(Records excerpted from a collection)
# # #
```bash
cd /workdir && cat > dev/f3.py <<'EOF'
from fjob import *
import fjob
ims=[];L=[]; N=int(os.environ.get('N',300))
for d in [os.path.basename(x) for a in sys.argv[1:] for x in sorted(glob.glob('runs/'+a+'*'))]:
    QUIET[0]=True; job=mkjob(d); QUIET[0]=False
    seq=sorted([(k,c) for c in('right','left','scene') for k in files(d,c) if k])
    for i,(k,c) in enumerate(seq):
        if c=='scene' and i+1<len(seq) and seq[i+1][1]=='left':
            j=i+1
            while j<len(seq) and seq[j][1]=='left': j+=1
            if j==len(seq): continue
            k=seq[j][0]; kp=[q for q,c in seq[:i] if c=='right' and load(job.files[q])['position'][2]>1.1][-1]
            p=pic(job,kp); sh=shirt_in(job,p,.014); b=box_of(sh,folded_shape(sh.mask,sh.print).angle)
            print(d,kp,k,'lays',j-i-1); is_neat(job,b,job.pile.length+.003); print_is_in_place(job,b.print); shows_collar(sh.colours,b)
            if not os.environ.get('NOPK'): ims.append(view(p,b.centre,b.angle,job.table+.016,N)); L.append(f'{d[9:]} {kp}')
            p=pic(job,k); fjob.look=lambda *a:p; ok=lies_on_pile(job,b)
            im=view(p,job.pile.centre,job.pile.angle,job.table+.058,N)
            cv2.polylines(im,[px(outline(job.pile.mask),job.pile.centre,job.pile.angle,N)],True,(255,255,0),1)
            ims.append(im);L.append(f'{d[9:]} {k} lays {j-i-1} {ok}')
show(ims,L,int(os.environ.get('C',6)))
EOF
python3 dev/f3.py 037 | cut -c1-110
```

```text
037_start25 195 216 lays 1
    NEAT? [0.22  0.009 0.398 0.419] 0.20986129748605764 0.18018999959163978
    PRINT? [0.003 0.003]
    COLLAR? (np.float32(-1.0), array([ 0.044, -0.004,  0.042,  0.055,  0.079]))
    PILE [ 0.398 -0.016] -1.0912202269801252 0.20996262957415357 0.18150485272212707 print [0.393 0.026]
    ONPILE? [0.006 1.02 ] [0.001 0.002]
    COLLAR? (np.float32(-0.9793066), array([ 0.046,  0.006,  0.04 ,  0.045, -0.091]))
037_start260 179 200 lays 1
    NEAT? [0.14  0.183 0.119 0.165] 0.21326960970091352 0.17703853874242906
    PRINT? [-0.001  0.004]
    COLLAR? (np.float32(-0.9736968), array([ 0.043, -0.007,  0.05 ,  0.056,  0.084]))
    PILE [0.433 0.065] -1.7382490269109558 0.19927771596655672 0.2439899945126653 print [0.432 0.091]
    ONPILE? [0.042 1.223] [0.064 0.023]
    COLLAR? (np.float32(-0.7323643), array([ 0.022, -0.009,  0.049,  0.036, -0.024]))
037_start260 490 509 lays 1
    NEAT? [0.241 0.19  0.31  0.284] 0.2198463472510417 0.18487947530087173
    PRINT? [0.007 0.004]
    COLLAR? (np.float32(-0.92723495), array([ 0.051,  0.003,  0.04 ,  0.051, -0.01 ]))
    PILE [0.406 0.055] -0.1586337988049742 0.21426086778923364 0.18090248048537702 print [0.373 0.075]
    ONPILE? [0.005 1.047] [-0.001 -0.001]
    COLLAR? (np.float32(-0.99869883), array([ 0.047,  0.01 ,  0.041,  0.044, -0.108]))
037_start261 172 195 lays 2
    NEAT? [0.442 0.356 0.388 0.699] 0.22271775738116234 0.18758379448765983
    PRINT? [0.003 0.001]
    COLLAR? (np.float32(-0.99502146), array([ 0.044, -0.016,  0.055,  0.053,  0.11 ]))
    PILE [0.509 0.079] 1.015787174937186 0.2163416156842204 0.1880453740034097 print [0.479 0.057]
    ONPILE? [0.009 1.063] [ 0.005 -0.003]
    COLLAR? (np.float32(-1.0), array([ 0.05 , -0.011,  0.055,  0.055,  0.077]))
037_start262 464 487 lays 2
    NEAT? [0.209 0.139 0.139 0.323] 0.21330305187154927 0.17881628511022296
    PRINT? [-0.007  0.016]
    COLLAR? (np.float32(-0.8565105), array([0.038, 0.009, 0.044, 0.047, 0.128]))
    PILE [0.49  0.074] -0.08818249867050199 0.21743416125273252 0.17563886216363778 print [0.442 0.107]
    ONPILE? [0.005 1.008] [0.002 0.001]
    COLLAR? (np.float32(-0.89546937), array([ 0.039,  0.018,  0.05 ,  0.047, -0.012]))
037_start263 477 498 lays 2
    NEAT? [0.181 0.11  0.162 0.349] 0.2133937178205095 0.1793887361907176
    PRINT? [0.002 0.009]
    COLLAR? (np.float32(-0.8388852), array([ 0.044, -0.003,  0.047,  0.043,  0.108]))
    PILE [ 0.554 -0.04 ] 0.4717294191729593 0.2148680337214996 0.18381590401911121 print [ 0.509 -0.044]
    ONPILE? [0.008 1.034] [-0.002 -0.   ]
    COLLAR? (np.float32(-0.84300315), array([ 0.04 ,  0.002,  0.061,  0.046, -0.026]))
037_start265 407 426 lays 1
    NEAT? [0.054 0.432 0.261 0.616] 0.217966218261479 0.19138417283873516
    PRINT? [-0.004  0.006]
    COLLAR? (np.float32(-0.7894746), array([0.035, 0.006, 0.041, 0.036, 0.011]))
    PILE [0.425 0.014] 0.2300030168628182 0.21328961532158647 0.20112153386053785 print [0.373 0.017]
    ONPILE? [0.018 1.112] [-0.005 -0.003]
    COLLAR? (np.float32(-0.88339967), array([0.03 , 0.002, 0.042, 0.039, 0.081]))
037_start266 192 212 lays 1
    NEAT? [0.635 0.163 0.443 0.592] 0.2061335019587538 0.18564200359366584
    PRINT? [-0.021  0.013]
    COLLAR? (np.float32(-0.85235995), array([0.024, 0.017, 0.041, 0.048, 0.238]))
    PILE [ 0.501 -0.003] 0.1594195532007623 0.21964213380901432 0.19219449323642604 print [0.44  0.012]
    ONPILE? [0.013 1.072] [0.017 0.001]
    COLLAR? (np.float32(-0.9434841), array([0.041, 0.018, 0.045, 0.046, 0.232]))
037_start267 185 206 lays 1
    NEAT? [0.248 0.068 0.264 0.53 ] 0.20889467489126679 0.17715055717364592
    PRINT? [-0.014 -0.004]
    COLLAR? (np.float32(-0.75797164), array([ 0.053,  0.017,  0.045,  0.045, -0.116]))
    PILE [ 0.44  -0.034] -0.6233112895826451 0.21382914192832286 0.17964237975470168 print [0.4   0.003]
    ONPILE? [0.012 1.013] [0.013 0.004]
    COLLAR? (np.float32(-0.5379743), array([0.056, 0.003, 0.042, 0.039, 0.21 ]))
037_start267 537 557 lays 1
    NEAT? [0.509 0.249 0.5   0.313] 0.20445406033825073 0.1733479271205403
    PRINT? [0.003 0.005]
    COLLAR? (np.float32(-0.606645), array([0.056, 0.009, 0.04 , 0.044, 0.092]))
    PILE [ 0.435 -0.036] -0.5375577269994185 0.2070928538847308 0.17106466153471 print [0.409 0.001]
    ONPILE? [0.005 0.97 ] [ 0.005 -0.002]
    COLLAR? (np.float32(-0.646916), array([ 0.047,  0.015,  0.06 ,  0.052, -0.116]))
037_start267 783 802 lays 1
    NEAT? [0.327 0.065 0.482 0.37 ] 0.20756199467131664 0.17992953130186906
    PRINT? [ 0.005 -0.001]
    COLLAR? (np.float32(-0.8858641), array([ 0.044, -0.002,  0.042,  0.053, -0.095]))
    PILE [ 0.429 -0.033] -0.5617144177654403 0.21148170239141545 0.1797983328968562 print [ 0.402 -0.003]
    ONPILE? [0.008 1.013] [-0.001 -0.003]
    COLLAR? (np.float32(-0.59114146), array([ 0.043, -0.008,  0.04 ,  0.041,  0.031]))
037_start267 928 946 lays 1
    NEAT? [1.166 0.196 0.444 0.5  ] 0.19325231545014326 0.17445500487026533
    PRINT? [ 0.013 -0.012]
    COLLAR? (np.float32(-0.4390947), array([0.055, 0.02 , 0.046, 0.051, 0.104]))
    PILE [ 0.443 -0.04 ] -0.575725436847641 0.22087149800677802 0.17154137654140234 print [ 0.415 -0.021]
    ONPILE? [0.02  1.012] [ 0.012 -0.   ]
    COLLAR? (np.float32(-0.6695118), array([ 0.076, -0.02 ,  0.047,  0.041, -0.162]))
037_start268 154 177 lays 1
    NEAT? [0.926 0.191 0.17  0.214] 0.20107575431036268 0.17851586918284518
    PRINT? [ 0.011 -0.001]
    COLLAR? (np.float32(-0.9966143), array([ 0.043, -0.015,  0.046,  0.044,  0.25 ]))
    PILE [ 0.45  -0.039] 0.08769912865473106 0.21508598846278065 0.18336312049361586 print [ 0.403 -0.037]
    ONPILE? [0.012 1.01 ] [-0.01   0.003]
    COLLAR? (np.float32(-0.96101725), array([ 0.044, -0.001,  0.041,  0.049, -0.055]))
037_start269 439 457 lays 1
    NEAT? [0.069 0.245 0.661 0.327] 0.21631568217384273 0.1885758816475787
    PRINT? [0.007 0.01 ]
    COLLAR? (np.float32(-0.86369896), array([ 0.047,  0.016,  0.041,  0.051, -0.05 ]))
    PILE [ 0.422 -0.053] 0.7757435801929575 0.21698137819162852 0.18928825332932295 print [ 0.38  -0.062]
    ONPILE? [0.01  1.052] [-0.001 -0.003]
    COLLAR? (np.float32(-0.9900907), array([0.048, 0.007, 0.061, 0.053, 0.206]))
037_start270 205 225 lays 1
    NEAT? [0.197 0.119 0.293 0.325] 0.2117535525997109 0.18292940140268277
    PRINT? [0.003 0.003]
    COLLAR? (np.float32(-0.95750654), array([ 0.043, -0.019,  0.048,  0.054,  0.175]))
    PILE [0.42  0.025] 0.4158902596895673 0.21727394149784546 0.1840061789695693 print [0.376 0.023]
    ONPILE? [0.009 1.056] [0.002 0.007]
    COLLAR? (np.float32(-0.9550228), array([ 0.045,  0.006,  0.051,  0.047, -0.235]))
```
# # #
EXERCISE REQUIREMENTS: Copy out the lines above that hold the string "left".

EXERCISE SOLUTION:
    seq=sorted([(k,c) for c in('right','left','scene') for k in files(d,c) if k])
        if c=='scene' and i+1<len(seq) and seq[i+1][1]=='left':
            while j<len(seq) and seq[j][1]=='left': j+=1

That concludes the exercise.